MANTZOUKAS: For sure. Just knowing you during that time, there was such a back and forth about you getting on that show, and once it hit, you exploded. Ron Swanson became a real movement, which was very satisfying to watch.

OFFERMAN: Yeah it was pretty fascinating, being a pretty strange character actor.

MANTZOUKAS: A very strange character actor.

OFFERMAN: Thank you for qualifying that.

MANTZOUKAS: I don’t know if a lot of people know this, but if you want to see Nick Offerman’s dick on screen you can watch the television show Deadwood on HBO. Am I correct—you are featured naked on that show?

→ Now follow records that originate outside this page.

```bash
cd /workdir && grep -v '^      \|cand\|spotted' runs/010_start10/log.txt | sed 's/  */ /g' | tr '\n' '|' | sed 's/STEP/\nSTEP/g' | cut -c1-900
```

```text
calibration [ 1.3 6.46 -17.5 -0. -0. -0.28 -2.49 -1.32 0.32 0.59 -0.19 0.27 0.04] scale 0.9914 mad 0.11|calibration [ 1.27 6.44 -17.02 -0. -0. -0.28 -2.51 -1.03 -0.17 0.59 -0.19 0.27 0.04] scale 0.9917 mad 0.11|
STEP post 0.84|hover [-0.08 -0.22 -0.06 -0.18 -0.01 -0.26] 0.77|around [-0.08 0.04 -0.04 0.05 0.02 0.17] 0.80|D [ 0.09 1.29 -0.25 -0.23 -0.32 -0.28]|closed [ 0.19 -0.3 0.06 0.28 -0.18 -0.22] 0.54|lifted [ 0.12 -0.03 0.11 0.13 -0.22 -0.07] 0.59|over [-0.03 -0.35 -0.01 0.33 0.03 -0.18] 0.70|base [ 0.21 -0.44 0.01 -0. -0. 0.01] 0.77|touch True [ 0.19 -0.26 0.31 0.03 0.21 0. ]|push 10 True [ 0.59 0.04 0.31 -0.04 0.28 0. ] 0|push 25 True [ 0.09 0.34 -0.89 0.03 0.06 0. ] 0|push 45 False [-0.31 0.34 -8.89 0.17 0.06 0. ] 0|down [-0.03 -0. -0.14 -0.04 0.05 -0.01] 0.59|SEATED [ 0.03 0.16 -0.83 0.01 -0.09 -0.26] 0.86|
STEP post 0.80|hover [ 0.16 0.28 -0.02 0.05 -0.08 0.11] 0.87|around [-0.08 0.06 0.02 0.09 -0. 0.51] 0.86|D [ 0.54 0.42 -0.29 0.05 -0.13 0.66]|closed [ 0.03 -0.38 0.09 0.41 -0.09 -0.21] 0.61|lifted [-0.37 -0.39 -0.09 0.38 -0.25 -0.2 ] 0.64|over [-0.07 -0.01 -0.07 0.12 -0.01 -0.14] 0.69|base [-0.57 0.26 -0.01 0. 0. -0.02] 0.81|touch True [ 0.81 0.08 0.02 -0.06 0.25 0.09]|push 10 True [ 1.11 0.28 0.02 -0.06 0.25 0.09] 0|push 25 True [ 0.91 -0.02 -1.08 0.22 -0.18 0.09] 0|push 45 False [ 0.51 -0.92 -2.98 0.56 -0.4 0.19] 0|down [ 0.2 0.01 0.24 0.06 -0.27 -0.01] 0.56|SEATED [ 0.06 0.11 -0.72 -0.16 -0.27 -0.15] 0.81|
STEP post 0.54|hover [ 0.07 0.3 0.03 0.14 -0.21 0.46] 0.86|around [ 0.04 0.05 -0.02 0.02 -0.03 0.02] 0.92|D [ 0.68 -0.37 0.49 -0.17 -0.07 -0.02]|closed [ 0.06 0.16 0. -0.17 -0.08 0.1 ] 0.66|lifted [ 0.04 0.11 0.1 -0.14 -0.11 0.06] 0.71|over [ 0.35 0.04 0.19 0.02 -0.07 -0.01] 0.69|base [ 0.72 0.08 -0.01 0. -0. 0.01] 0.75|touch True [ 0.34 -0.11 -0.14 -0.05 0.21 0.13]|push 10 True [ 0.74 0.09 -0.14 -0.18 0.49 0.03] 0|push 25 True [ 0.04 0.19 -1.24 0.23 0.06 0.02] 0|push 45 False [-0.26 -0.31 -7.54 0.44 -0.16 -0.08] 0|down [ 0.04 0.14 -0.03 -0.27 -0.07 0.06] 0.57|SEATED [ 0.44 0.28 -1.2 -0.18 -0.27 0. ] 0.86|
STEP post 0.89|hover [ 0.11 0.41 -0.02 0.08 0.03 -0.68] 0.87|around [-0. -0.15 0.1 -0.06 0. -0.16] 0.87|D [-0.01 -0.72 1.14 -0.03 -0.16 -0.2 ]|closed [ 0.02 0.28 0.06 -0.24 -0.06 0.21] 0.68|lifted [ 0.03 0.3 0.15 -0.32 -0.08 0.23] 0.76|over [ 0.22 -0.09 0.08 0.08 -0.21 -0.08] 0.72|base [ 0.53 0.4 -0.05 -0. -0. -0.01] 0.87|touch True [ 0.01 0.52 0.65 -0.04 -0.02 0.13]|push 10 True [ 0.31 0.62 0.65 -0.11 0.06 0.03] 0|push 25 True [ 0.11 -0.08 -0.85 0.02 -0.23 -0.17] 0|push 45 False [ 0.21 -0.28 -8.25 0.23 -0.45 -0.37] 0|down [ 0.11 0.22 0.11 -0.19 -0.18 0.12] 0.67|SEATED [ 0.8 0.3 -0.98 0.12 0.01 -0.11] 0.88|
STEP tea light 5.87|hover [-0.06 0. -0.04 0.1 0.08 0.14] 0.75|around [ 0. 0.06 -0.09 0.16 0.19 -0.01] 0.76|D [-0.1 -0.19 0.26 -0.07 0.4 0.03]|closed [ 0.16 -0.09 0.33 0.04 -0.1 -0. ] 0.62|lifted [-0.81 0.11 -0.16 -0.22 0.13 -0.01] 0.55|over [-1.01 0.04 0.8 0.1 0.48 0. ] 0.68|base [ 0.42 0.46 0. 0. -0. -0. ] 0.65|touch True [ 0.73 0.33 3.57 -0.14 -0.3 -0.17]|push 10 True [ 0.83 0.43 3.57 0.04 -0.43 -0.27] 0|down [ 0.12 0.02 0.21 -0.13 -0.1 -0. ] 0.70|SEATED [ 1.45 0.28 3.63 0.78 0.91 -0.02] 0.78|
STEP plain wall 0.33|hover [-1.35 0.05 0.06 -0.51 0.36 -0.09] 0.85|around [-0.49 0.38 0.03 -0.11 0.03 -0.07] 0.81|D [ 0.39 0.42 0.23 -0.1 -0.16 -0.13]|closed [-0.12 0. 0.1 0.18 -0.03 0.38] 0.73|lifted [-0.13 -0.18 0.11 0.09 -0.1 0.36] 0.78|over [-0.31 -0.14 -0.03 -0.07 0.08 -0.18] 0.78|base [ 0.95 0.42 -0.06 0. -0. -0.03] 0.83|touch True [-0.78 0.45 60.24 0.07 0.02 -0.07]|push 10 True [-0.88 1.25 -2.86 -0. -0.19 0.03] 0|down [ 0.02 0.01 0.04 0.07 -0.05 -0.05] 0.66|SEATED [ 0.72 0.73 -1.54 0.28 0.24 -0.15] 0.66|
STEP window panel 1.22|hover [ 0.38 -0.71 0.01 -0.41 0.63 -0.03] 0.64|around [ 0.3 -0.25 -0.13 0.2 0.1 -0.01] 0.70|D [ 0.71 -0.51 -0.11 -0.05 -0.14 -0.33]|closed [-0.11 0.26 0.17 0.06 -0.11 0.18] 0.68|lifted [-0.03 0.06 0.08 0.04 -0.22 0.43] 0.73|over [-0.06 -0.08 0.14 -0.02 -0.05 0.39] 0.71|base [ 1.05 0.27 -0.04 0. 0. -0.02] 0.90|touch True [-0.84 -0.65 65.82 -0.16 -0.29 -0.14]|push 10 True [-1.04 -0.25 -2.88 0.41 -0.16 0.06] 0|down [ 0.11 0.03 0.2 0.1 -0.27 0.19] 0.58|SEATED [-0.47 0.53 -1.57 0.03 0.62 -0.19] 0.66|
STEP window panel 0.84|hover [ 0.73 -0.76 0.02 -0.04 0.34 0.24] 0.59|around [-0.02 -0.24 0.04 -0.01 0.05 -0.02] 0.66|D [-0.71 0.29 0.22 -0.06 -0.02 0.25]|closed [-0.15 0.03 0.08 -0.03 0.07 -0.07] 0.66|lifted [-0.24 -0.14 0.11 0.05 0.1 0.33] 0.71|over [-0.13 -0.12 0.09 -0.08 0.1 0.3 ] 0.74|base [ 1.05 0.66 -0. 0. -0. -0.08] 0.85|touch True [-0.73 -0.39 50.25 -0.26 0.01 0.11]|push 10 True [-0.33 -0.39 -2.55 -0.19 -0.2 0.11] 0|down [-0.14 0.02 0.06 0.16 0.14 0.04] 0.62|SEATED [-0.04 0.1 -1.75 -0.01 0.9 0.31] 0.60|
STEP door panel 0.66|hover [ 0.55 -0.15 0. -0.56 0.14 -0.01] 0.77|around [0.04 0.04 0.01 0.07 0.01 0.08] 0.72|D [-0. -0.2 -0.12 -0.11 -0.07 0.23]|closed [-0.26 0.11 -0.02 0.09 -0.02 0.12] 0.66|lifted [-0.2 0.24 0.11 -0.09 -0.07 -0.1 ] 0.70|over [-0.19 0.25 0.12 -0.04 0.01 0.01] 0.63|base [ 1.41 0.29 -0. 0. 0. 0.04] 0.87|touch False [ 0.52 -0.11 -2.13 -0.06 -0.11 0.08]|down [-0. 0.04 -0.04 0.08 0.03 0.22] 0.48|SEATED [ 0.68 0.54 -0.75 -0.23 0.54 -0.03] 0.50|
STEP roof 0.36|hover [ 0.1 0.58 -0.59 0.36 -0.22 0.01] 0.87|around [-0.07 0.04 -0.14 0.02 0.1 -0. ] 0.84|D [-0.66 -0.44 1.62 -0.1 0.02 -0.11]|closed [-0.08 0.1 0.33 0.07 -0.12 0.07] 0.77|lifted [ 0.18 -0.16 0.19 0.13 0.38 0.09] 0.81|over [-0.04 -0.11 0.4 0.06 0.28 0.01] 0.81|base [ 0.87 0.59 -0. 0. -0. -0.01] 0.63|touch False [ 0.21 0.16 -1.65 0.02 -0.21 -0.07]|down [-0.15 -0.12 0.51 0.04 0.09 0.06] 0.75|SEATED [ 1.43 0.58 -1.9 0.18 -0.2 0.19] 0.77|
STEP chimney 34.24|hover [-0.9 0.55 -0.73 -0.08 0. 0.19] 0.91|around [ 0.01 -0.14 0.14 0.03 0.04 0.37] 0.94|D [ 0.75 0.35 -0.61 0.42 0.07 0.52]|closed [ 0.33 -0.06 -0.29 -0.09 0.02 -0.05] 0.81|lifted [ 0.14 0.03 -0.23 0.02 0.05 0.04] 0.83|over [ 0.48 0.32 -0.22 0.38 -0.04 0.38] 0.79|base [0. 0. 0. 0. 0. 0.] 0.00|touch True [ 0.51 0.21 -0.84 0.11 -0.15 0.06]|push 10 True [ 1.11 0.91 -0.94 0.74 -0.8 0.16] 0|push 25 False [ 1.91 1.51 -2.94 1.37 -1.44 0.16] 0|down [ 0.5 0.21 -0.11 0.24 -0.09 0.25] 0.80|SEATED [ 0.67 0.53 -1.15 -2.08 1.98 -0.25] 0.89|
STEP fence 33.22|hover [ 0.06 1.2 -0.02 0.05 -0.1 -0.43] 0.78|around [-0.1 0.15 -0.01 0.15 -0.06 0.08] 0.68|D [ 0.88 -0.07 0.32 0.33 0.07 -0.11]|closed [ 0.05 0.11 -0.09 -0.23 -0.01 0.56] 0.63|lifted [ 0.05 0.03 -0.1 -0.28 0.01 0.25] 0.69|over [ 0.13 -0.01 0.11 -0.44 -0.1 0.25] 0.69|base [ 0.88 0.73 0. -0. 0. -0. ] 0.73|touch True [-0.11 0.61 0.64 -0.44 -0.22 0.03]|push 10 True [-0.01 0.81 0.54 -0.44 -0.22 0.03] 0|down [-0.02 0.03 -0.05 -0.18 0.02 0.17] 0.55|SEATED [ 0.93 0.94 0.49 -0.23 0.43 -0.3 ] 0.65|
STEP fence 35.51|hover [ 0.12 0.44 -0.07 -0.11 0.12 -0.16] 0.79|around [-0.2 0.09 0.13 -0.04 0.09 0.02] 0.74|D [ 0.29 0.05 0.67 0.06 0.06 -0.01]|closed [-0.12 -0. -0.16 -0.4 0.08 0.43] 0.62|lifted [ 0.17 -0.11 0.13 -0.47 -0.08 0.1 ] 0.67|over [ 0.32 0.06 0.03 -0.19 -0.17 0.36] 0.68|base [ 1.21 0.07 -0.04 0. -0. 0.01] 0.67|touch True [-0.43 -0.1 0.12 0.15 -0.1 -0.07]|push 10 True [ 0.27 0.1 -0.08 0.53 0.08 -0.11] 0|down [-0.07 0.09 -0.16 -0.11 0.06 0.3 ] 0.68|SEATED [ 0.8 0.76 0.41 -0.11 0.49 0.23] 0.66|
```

OFFERMAN: That is relatively accurate. I think I have a Union suit around my ankles and a pretty solid layer of mud on my entire person. And since you’ve gone to the trouble of pointing us in that direction, I will mention that we did two takes of that scene and the other take was about 5/8 of an inch better. There was a problem with the sound.

MANTZOUKAS: Ah, that’s heartbreaking. But there are going to be a lot of people who read this that are going to rush right out just to see Ron Swanson’s dick, really.

OFFERMAN: I imagine we’ll see an uptake in DVD sales.

MANTZOUKAS: Do yourself a favor, everybody, and watch the whole series. It’s really terrific.

OFFERMAN: It is. There are few better. We’re both at the estimable United Talent Agency. We share some agents with whom we’re deeply enamored and every time I have an idea that I want to develop and I ask our agents, “Can I see if Jason can do this?” they, like stern parents, say, “No, Jason won’t be coming out to play for quite some time. He has a lot of homework to finish.” I’m aware that you always have a few different hats to wear as a writer besides all the acting work you’re doing, and I’m wondering what you’ve recently written or what you’re working on that’s got you excited?

MANTZOUKAS: Right now I’m excited about a couple of things. I’m writing a television show for Showtime that is loosely autobiographical. It’s kind of like my life as it was when I met you in New York. At that time I had just gotten out of a 10-year relationship and was trying to figure out just how to exist in the world. Something that is in the complete opposite direction, Rob Corddry and our friends Jesse Falcon and Brian Huskey are writing a pilot for Adult Swim that is in that same kind of absurdist dark world [as Children‘s Hospital]. I don’t want to say too much about it, but it’s basically the most fucked up children’s show you can imagine.

OFFERMAN: That’s the first I’m hearing of that and that’s titillating.

MANTZOUKAS: And it stars Huskey, in his most Huskey, deranged, impotent-rage persona.

OFFERMAN: There’s just nobody that does pederast like that guy. He’s got the goods.

MANTZOUKAS: [laughs] That’s the pull-quote for Huskey. I’m pretty excited about that. And I wrote a movie last year that I’m trying to put together now to direct next year. But if you want to work on a project, let’s do it. What do you want do?

OFFERMAN: Well there’s a few things that I’m going to need your assistance with.

MANTZOUKAS: Happily.

OFFERMAN: I’m afraid even mentioning them publicly. They’re very ripe for theft.

MANTZOUKAS: Of course. We’ll talk about them over a steak.

OFFERMAN: One is a serial killer masseuse.

MANTZOUKAS: Is it called Rubbed Down/Rubbed Out?

OFFERMAN: [laughs] That’s what I’m talking about.

MANTZOUKAS: I’m already at work.

THE LEAGUE IS CURRENTLY IN ITS SIXTH SEASON AND AIRS WEDNESDAYS ON FXX.